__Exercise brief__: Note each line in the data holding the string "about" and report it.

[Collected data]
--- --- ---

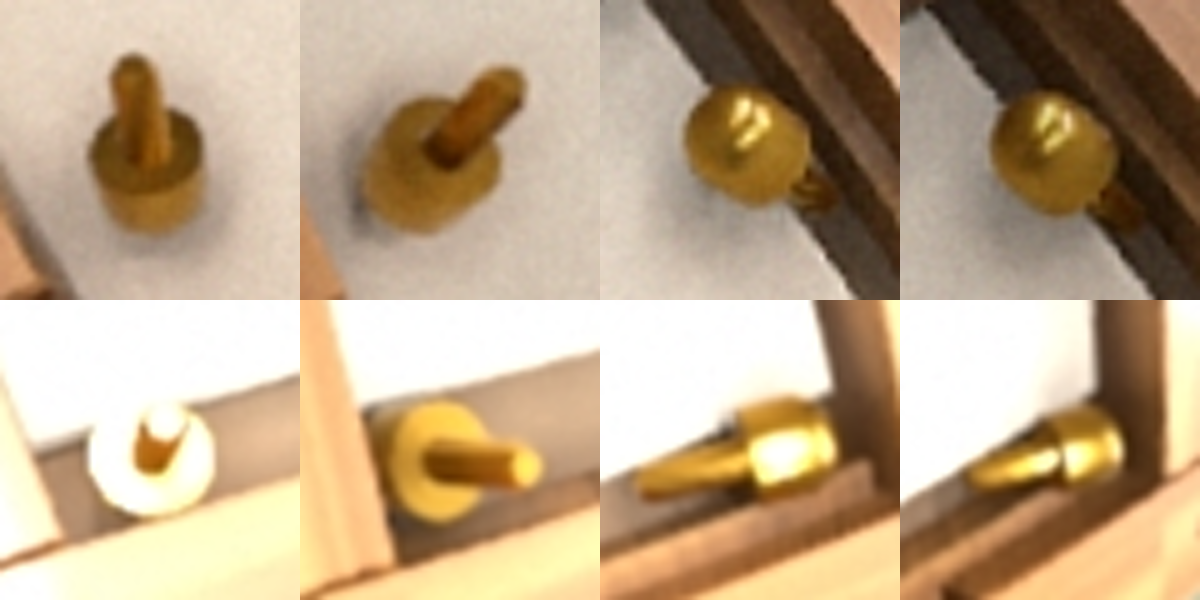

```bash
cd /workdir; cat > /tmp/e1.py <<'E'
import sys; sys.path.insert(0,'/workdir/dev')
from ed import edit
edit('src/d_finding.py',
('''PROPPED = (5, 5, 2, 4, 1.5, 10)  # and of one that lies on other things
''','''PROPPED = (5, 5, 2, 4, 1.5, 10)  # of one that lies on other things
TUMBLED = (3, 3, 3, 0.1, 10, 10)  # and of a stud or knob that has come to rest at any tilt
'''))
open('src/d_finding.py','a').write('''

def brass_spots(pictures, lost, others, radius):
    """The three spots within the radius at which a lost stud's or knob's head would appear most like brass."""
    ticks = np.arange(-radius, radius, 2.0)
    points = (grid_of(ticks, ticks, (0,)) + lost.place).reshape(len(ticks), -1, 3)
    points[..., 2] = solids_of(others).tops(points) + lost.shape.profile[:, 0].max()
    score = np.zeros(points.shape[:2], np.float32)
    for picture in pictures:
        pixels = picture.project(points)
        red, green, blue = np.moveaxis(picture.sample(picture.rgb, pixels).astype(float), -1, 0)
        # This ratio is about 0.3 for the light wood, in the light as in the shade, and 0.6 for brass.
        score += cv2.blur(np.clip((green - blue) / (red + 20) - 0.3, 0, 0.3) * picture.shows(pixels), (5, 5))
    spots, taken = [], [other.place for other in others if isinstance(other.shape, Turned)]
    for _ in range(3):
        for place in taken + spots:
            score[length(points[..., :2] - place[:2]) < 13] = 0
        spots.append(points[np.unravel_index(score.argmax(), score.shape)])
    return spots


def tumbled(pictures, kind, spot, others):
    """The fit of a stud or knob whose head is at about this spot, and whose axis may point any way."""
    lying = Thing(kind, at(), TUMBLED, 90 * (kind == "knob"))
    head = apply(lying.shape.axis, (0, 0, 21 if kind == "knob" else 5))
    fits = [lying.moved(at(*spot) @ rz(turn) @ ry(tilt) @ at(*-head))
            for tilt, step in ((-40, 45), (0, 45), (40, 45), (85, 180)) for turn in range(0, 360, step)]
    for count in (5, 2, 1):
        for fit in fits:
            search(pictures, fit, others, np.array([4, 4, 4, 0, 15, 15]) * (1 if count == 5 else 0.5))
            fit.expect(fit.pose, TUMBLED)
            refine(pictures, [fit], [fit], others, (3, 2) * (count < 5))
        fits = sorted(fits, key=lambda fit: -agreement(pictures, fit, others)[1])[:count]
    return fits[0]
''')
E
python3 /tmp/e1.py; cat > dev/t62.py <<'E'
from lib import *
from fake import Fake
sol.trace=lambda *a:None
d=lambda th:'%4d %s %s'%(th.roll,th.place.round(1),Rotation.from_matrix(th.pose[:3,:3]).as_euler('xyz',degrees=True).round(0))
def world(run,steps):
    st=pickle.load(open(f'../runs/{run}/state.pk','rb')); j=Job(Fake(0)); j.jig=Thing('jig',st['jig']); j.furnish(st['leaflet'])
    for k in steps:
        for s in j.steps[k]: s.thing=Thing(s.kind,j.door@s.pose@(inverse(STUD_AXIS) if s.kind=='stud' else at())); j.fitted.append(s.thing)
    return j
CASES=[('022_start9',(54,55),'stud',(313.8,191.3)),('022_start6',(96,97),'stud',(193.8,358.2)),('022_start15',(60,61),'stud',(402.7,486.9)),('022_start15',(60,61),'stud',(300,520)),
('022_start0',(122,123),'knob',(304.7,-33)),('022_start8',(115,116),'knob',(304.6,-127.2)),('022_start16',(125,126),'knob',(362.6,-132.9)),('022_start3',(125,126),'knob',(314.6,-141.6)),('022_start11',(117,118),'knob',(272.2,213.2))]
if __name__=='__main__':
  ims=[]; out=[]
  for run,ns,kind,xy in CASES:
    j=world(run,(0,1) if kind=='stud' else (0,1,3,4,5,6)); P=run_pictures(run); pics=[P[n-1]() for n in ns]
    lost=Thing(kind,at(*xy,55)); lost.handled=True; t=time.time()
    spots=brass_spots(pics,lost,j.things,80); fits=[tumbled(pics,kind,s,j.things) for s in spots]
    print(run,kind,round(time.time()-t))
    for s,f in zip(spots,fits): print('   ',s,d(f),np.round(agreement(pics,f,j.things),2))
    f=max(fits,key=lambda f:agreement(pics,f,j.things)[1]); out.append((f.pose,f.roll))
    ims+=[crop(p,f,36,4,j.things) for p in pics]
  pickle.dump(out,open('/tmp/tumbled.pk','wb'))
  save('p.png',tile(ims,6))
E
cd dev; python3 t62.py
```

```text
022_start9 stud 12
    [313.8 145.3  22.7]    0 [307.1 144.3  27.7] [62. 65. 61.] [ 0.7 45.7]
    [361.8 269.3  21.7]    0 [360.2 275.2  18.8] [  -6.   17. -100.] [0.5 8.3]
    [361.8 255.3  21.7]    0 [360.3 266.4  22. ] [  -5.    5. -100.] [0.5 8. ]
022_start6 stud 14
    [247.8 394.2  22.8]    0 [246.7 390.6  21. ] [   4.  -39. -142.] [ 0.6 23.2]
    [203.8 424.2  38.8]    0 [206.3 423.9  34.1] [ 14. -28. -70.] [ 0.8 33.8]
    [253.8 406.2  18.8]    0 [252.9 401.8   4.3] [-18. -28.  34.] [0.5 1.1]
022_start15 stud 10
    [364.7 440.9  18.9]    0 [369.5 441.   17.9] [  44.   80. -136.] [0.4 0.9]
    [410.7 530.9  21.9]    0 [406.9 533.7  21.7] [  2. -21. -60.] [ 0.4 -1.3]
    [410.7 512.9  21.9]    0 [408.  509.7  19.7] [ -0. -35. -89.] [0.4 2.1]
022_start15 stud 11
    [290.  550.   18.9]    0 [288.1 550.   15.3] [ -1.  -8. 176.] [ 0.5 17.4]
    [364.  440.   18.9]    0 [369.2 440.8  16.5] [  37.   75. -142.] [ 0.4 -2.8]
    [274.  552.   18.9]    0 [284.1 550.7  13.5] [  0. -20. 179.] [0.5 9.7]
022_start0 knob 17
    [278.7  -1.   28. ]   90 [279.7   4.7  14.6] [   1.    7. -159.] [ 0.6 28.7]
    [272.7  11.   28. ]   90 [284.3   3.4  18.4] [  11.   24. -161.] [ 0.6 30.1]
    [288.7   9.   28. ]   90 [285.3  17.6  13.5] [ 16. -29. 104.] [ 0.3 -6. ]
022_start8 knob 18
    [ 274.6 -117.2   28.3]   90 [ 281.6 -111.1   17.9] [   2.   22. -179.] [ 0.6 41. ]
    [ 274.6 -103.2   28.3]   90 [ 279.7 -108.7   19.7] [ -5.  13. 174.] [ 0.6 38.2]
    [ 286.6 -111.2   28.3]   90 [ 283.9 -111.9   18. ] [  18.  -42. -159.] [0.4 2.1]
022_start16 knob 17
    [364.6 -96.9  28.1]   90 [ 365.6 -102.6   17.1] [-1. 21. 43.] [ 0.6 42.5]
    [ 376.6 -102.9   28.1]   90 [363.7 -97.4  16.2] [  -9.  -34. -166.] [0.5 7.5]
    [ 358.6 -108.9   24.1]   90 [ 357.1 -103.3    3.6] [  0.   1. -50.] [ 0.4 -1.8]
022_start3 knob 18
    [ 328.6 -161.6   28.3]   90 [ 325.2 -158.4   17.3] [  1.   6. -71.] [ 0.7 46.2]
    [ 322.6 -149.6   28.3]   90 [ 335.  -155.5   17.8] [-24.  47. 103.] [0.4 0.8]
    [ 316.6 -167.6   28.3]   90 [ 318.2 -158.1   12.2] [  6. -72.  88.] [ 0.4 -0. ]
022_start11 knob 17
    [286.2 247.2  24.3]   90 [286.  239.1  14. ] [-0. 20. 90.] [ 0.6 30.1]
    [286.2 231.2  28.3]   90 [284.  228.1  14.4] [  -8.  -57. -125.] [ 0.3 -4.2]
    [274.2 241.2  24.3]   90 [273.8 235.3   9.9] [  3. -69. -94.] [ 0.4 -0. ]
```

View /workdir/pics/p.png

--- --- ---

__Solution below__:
        # This ratio is about 0.3 for the light wood, in the light as in the shade, and 0.6 for brass.
    """The fit of a stud or knob whose head is at about this spot, and whose axis may point any way."""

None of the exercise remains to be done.